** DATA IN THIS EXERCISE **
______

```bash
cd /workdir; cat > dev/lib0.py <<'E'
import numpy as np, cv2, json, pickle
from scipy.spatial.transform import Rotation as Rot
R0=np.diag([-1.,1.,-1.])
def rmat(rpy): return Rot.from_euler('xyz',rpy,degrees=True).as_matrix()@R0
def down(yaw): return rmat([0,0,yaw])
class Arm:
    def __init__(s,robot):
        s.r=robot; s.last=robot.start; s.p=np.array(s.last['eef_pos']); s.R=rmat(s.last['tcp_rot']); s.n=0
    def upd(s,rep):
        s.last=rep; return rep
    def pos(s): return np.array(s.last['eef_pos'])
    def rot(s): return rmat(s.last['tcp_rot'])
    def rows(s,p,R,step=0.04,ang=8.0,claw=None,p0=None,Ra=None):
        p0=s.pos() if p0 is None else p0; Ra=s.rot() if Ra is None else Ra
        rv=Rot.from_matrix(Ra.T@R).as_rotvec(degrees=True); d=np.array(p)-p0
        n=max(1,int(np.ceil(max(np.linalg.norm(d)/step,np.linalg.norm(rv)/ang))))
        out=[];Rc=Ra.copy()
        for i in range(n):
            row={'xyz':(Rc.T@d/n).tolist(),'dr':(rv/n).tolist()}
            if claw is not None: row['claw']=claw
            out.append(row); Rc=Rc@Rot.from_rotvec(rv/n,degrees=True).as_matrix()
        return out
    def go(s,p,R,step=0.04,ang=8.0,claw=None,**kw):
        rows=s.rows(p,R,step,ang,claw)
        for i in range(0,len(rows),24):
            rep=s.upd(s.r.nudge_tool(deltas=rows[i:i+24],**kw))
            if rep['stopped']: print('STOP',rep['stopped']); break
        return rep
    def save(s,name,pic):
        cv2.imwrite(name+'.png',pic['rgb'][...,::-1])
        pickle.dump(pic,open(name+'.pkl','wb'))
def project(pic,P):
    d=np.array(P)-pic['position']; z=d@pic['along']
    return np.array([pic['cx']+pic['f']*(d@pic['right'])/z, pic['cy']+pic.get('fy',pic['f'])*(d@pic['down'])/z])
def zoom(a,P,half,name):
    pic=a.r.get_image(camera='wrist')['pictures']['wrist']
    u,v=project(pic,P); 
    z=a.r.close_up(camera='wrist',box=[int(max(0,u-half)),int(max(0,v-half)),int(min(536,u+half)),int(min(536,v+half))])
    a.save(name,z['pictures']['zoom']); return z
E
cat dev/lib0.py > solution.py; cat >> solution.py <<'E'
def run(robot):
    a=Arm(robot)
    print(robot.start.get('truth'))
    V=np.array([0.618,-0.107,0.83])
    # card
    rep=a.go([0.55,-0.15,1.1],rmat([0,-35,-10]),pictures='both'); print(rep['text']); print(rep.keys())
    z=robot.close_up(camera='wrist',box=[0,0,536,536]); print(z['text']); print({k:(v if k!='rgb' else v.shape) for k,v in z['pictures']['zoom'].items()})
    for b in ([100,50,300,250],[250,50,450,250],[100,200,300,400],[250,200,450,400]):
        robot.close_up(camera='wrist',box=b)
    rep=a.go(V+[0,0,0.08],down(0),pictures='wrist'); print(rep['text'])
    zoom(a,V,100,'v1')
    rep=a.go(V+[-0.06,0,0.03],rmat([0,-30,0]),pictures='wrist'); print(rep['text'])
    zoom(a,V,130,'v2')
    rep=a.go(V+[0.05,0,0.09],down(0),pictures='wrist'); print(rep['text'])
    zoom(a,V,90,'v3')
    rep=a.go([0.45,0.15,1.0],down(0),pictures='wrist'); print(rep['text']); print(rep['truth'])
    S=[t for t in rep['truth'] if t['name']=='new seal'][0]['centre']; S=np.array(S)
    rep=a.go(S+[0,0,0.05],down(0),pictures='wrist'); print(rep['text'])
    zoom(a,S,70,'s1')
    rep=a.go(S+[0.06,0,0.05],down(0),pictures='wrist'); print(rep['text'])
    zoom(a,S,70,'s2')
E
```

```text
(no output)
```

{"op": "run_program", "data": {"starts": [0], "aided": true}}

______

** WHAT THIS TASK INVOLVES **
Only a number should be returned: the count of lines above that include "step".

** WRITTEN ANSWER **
4